Blends and Ratios: Exploring Sustainable Options
The sea trial examined various blends, including MGO, PME (Palm Oil Methyl Ester), UCOME (Used Cooking Oil Methyl Ester), and HVO (Hydrotreated Vegetable Oil). Blending ratios ranging from 7% to 100% were tested to assess performance and emissions. By diversifying fuel sources and adopting higher blends of sustainable biofuels, the maritime industry can significantly reduce its environmental impact.
Vessel Preparation and Equipment Installation
Before the sea trial, the vessel underwent specific preparations to ensure accurate testing. These included new lube oil, gaskets, fuel pipes, and hose connections to prevent contamination or interference.
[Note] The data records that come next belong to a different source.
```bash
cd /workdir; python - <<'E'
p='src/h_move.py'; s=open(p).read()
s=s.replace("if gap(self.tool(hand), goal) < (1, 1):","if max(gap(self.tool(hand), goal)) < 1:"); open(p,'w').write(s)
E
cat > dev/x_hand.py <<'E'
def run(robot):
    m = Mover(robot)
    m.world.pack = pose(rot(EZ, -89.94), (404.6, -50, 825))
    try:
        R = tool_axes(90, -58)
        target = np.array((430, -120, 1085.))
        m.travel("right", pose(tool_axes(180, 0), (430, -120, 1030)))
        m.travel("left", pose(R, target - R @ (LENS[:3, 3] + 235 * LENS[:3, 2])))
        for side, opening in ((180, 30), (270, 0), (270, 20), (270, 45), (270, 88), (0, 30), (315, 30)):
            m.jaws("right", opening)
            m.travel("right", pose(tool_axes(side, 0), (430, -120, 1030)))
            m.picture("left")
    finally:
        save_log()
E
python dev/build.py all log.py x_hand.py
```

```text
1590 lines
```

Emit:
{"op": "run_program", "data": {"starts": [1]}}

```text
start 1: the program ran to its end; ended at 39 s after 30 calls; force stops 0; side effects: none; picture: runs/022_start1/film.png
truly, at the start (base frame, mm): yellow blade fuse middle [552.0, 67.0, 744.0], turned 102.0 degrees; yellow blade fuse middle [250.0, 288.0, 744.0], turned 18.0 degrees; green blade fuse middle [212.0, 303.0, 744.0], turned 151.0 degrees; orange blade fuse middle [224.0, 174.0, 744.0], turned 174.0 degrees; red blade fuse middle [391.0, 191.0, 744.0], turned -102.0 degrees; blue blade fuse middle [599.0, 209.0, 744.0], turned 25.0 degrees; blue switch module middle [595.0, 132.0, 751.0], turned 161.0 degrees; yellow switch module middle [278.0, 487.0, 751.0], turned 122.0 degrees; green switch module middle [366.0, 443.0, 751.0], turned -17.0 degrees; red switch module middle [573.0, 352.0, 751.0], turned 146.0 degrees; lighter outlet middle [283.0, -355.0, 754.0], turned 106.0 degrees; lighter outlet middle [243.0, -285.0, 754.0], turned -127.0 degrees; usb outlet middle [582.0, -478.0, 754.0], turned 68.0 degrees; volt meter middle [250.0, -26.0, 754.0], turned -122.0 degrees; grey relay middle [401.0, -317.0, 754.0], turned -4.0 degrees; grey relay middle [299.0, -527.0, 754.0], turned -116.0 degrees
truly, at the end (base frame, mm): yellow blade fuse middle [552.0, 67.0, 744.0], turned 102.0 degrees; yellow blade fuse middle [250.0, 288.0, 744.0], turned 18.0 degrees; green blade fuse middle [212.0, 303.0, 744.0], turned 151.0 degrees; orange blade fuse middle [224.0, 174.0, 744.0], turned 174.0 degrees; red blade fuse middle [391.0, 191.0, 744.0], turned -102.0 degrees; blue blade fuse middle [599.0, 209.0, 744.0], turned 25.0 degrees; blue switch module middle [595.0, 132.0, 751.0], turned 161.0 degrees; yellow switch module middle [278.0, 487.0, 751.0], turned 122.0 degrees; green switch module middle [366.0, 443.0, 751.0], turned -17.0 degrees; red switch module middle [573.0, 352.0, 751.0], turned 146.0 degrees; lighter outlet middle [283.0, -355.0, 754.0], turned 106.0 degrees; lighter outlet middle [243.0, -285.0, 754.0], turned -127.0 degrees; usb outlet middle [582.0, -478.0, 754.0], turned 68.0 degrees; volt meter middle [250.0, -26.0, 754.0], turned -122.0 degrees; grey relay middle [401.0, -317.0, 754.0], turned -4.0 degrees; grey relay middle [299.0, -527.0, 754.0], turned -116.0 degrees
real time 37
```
Equipment installation involved exhaust gas analyzers, pitot tubes, ultrasonic flow meters, shaft power meters, GPS systems, and temperature/humidity loggers to measure emissions, fuel consumption, and vessel performance.
Bunkering Arrangements: Quantity Verification and Supply Locations
Bunkering arrangements were made at Banyan shipyard and Penjuru Jetty during the trial. The bunkering process involved measuring fuel quantities using flow meters and verifying them against fuel level indicators. This ensured accurate fuel supply and enabled data collection for analysis.
What Can Be Derived From the Trial
In the pursuit of sustainable maritime operations, Hydrotreated Vegetable Oil (HVO) Renewable Diesel emerges as a powerful solution for Singapore Harbour Crafts. With its ability to reduce emissions and contribute to a greener future, HVO Renewable Diesel presents a significant opportunity for companies seeking a positive environmental impact.
By harnessing the potential of HVO, Singapore can propel its maritime industry toward a more sustainable and eco-friendly direction, paving the way for a cleaner and brighter future for future generations.